We did not find any association between ambient temperature and emergency asthma visits among the 1067 children (≤18 years old) in this study. Previous studies of childhood asthma in Canada [14], Athens [25], and Tokyo [18] also found no association. But these are in contradiction of the findings from a Spanish study of 371 children, which reported a 7.3% increase in the monthly asthma admissions at a pediatric emergency department for each degree centigrade decrease in the monthly average temperature [16]. The association has also been reported among children in Sweden [21] and Shanghai [11]. Given the mixed results and lack of findings from warm climates, it is challenging to draw conclusions about the nature of temperature-asthma relationship in children.

A positive effect of temperature on the same day (lag 0) was observed among female adults. Further analyses should examine if this is due to the unaccounted effects of indoor dust endotoxin being ascribed to temperature, given the positive correlation of dust endotoxin and temperature [35]. Also, females who spend relatively more time indoors may be more exposed to indoor cooking pollutants which have been linked to the exacerbation of asthma symptoms [36,37].

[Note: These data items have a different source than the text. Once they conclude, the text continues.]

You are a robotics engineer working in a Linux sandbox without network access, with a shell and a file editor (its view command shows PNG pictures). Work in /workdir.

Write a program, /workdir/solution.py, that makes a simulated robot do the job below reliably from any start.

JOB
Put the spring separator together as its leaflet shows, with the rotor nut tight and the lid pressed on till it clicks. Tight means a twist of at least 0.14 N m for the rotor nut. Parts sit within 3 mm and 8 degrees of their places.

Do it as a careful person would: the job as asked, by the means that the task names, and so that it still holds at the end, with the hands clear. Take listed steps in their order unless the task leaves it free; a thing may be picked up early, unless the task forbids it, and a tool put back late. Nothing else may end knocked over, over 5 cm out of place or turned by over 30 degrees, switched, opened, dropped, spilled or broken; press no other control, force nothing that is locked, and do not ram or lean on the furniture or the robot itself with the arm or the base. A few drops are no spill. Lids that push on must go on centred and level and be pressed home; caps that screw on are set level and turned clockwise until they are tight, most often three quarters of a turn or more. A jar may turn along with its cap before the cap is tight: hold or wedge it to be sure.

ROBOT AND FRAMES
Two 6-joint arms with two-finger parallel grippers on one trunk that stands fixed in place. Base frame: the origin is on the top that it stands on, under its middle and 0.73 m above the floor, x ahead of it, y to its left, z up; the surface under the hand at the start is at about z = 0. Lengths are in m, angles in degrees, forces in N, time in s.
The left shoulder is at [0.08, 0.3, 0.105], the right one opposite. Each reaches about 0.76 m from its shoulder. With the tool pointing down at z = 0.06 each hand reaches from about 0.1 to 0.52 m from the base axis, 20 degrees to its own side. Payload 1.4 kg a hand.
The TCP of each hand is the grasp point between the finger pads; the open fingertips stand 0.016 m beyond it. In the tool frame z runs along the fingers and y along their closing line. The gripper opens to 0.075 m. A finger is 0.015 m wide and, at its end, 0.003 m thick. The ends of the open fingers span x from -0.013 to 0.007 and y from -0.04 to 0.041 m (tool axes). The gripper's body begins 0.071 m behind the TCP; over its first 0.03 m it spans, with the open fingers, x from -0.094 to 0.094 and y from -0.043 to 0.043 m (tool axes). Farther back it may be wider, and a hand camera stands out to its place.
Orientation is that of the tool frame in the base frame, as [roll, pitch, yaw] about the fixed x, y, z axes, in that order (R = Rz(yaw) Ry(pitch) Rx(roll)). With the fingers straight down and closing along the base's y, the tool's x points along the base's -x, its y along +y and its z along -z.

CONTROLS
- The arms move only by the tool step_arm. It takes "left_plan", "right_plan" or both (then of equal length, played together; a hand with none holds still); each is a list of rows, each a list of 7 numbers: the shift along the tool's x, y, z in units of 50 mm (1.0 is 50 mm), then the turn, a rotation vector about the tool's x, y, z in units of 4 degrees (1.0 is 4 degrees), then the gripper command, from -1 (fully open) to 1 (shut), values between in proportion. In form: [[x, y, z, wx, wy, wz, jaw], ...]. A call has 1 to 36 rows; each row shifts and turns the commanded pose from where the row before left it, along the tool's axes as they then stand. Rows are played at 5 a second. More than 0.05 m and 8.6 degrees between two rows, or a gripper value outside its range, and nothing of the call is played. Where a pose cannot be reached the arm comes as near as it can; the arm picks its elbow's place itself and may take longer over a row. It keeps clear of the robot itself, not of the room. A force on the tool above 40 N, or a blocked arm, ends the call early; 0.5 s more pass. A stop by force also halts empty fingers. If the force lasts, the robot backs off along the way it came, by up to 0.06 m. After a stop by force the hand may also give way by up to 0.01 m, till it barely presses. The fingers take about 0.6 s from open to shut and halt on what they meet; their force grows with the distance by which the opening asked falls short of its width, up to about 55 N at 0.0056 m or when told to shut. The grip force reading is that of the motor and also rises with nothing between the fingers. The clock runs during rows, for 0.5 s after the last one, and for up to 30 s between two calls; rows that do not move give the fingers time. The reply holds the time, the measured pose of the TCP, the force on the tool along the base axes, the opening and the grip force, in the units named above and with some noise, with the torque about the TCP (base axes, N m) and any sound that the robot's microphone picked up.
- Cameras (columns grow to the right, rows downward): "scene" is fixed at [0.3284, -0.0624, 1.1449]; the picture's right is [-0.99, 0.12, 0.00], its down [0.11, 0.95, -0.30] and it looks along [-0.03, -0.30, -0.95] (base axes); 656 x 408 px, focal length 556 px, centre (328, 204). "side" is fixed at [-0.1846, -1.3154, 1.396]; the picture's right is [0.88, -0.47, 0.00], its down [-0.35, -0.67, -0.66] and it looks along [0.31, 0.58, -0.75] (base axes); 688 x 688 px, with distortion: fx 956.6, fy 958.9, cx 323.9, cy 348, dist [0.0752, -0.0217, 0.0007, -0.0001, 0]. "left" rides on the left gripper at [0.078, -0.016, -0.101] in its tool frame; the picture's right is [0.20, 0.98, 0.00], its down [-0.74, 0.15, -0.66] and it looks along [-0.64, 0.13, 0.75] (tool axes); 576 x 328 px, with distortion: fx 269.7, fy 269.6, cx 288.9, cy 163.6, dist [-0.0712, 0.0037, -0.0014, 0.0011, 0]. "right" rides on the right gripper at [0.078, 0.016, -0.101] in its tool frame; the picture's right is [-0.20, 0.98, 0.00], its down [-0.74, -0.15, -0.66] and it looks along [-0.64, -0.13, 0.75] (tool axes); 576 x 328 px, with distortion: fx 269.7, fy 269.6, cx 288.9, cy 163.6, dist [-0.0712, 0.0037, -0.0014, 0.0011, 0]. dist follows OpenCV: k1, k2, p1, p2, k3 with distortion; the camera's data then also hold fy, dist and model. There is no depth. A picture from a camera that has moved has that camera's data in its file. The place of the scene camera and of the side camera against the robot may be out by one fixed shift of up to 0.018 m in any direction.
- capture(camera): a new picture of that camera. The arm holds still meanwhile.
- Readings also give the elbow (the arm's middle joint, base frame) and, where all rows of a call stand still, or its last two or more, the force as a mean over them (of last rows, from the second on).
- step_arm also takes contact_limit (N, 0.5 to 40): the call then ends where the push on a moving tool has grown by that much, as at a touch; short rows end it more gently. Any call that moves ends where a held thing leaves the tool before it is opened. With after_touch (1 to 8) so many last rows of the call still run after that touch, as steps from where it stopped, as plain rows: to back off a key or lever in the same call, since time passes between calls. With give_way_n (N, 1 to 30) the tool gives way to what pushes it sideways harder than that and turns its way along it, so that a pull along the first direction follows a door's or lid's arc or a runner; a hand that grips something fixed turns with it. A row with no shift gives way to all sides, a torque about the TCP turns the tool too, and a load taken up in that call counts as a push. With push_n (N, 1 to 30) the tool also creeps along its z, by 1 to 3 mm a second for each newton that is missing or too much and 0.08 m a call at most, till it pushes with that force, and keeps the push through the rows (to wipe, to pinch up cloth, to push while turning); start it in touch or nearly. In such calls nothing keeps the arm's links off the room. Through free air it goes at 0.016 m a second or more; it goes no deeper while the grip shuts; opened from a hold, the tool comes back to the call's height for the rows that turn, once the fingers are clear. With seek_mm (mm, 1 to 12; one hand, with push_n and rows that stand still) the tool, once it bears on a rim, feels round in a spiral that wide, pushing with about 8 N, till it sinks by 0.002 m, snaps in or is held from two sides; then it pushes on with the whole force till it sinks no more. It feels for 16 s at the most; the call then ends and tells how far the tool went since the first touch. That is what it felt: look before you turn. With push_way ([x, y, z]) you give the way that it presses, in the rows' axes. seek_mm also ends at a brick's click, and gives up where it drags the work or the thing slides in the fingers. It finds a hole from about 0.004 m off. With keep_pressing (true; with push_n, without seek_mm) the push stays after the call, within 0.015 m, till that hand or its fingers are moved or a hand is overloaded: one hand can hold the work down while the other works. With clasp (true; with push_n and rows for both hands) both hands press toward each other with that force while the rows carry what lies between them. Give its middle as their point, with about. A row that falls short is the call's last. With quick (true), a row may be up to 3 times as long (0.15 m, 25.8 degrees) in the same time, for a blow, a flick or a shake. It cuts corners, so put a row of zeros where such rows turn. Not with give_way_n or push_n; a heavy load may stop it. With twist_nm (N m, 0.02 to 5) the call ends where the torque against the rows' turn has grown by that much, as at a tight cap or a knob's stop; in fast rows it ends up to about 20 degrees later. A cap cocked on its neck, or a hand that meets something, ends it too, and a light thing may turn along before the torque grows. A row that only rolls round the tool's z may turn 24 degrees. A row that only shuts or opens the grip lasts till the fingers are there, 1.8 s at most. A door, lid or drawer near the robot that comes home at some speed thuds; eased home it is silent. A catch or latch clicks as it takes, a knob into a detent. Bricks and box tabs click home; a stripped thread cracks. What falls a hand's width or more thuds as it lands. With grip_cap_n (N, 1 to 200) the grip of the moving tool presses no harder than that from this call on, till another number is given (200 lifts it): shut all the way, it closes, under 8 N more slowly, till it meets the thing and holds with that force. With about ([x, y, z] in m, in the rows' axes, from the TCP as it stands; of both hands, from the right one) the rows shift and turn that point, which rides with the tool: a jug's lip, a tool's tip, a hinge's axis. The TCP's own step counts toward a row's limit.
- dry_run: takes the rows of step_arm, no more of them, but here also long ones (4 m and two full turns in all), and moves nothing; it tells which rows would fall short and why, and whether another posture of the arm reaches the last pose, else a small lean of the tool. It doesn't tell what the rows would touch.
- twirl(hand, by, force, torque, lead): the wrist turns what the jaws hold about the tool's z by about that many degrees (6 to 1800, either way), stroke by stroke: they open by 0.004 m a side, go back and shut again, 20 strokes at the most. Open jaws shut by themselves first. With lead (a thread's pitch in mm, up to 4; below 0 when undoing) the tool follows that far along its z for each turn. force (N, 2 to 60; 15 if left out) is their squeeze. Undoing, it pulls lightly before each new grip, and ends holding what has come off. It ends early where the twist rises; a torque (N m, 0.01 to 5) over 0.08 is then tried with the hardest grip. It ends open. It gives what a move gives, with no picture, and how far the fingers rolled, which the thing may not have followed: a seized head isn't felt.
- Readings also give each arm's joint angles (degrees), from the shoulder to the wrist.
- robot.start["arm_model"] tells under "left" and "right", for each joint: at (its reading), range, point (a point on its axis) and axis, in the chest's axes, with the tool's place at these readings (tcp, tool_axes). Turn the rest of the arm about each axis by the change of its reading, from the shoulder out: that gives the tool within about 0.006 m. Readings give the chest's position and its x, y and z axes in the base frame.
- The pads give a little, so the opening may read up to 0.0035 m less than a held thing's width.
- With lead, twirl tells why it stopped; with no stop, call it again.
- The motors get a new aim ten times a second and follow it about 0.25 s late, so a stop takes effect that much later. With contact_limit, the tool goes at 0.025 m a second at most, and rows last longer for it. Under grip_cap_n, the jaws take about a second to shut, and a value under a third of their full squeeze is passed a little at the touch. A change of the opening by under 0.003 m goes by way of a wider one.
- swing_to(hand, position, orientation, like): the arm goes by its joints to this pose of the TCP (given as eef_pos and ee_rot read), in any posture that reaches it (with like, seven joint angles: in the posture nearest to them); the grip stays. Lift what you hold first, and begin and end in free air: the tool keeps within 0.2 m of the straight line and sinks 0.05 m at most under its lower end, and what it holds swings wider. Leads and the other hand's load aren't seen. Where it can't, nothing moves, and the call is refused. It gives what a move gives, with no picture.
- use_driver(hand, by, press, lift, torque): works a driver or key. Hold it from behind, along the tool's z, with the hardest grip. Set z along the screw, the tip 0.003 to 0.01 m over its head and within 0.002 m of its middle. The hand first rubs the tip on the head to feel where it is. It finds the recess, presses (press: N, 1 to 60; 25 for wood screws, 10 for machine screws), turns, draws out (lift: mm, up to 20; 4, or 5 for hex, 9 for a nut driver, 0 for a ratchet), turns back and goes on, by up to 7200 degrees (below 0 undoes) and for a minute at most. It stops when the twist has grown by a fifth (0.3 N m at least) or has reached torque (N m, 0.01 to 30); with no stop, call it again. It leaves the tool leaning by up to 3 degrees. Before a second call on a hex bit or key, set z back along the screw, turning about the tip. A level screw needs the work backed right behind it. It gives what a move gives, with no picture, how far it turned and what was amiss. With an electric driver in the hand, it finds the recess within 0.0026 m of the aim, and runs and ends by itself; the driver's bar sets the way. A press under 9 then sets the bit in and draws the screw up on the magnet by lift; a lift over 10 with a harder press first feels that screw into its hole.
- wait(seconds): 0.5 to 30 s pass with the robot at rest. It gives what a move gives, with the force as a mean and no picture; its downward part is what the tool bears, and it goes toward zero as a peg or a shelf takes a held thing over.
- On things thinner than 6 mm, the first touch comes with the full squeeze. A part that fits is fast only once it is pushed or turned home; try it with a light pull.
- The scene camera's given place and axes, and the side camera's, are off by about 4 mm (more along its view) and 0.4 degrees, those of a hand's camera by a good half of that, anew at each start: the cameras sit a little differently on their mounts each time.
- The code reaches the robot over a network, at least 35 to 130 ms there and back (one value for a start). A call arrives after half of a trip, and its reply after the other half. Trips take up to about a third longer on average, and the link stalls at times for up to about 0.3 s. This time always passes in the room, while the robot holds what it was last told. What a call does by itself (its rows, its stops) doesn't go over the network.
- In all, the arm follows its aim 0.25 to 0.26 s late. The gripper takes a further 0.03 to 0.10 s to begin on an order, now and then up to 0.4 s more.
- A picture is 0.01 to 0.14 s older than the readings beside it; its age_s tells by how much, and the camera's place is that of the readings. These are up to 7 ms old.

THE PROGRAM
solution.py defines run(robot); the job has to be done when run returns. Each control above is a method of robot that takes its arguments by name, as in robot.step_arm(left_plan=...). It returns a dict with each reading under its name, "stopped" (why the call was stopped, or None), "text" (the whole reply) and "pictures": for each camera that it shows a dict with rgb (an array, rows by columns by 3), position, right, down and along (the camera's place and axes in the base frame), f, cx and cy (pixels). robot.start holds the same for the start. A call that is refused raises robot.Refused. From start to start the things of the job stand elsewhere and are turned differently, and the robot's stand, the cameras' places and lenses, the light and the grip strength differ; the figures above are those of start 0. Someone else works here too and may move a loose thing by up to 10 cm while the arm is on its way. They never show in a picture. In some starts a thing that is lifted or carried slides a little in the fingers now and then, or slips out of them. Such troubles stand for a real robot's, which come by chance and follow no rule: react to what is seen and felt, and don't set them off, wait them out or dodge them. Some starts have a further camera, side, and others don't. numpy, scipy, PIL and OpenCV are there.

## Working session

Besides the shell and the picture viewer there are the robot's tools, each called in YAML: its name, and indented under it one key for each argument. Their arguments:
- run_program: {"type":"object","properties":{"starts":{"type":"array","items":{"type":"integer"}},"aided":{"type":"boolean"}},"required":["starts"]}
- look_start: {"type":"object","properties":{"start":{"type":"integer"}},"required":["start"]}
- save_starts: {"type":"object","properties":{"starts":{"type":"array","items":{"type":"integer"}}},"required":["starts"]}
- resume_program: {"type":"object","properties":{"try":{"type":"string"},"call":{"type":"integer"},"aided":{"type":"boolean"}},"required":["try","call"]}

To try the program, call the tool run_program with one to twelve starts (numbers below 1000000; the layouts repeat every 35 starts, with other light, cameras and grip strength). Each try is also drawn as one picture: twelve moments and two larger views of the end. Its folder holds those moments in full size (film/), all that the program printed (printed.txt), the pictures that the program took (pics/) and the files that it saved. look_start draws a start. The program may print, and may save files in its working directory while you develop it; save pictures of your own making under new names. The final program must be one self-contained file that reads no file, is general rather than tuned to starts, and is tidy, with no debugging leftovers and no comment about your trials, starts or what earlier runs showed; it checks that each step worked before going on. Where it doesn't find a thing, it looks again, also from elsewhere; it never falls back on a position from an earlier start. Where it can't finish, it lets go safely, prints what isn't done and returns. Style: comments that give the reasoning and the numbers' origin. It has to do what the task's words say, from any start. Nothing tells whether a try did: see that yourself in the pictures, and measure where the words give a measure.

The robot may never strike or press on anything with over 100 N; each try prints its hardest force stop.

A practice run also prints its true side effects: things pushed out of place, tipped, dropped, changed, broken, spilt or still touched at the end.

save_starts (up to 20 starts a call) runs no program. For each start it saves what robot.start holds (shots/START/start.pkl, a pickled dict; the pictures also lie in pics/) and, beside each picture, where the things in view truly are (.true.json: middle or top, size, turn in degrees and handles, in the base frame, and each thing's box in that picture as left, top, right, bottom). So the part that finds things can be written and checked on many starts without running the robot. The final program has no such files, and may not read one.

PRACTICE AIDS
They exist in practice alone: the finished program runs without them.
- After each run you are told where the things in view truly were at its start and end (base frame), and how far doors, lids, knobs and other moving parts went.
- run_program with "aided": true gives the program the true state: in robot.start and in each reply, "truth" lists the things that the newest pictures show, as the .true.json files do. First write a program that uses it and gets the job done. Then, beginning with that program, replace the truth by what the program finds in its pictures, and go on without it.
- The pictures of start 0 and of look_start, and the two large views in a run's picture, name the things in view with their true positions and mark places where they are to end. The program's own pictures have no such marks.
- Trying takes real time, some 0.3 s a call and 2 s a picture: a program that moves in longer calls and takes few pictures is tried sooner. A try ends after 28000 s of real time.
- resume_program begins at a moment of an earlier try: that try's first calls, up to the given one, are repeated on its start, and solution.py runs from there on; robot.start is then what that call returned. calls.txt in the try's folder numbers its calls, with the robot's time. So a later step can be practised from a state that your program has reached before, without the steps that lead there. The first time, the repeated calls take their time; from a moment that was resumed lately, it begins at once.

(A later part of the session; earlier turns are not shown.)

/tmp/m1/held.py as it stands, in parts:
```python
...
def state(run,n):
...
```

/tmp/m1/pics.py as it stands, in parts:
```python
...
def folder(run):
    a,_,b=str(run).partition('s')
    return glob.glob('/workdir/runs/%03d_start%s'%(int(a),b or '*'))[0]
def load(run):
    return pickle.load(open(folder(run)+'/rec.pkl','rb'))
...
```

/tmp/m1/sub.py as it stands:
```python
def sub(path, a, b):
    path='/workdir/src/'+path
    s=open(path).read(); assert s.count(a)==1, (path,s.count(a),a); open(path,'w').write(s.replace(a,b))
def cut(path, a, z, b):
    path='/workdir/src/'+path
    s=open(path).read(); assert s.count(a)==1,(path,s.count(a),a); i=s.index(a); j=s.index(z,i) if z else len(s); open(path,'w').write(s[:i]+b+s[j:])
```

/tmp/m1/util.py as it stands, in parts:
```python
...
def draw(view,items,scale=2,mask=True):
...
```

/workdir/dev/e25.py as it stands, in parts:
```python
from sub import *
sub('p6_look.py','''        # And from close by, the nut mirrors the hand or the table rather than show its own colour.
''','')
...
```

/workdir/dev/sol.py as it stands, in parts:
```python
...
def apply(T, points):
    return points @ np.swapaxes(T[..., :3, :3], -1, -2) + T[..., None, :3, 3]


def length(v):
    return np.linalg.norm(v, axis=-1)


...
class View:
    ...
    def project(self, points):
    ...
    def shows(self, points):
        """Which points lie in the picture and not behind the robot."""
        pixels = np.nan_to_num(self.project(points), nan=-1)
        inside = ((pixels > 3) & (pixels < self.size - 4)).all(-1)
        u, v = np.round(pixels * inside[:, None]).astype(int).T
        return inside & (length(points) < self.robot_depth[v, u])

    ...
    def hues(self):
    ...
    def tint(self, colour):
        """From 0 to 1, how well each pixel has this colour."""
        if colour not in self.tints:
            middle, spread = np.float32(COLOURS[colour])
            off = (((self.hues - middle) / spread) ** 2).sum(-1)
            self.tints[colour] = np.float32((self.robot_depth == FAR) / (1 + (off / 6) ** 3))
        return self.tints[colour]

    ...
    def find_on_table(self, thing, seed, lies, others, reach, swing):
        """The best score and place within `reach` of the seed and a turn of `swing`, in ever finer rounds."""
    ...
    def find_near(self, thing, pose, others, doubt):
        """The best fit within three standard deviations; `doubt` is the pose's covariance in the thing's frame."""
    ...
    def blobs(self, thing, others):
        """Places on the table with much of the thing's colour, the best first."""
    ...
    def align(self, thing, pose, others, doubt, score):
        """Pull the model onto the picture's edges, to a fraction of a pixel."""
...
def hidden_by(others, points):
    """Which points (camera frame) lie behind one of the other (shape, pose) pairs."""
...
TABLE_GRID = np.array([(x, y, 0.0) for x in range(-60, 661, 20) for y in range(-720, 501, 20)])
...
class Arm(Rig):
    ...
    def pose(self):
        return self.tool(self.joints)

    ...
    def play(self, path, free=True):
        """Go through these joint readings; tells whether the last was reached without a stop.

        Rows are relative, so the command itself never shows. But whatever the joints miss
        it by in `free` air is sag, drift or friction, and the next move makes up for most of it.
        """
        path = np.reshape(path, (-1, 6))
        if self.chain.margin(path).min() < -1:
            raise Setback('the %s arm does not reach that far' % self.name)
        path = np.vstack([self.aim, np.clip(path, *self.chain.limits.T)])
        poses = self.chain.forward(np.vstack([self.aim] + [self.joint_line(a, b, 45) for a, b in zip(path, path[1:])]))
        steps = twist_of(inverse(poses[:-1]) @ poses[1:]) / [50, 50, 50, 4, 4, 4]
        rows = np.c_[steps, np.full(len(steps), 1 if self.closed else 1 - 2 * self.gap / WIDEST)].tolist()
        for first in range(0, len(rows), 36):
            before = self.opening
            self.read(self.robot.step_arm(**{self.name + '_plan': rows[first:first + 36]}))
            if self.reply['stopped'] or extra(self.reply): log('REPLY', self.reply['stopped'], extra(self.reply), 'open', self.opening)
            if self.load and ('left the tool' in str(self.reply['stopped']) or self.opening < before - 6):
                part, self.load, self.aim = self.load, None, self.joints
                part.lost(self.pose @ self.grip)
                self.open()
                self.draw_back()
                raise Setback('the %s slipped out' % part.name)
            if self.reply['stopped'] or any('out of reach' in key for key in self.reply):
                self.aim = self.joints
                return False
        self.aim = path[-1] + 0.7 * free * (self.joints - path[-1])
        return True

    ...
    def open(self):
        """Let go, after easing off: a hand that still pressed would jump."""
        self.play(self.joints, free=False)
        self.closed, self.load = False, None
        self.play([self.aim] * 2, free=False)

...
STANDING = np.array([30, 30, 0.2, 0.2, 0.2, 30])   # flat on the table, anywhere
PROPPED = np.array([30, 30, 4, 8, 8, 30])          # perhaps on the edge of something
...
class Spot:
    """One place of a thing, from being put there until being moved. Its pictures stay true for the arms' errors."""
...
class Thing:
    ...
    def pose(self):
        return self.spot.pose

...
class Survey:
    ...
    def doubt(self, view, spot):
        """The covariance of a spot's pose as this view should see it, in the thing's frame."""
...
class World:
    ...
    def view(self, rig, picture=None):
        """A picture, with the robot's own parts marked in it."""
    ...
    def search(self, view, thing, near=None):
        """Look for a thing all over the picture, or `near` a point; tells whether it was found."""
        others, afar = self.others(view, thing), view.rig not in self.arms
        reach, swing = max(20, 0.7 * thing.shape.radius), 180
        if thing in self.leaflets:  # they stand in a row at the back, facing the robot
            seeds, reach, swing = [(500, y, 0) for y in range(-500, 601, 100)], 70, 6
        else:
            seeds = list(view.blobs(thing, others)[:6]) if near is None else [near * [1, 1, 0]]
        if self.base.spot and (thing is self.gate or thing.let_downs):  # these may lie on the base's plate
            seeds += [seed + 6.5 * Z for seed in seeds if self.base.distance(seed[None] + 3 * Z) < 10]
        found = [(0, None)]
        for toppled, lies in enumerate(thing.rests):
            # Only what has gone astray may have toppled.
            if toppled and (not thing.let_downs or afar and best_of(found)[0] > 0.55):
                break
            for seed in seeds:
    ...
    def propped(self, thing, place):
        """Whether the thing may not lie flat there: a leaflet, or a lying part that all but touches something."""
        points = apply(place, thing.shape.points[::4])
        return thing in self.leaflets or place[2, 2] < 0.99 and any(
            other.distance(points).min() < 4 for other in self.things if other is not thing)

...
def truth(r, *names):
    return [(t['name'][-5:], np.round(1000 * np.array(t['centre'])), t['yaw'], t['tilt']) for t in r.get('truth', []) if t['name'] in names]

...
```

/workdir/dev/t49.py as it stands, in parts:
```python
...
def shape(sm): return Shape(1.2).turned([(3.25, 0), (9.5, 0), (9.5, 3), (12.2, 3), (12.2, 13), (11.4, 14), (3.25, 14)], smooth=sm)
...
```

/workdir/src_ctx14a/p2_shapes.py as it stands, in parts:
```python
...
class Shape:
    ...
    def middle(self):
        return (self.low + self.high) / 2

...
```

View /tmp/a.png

Our study has a few limitations. We were unable to conduct patient interviews to obtain data for December 2013 and January 2014 because of political strikes that occurred almost every day during the two months. This means our findings should be confirmed using a longer time-series to account for cold season. Modification of temperature effect by season should also be checked. Nonetheless, our study showed that even with the warm temperatures (daily mean temperature ≥18.2 °C), a temperature decrease was associated with increased hospital asthma attendance in certain subgroups. Our work assumed a linear temperature exposure, but a flexible approach for nonlinear exposure can be useful provided a longer time series is available. Another limitation involves the omission of air pollution, which has been implicated in the exacerbation of asthma [38]. Air pollution data was not available and therefore not included in the current analysis. A separate study to determine the effect of air pollution is warranted. In the current study, we estimated the total effects of temperature without any adjustment for air pollution in view of the latter’s role as an intermediate variable on the pathway between temperature and asthma visits [13,39,40]. Lastly, like many population-based studies that rely on monitoring data, discrepancies in the true level of individual exposure may have resulted in estimation bias, which should be taken into consideration when making inferences.

5. Conclusions

Temperature declines in tropical Dhaka triggered asthma exacerbations in adults and the elderly. This association was not observed in children, but results should be validated using a longer study period. The frequent political strikes in the city modified this association among the elderly, who showed an increased asthma attendance associated with temperature declines on days immediately after a strike. More studies in warm climates are needed to substantiate the observed negative effects of low temperatures on asthma.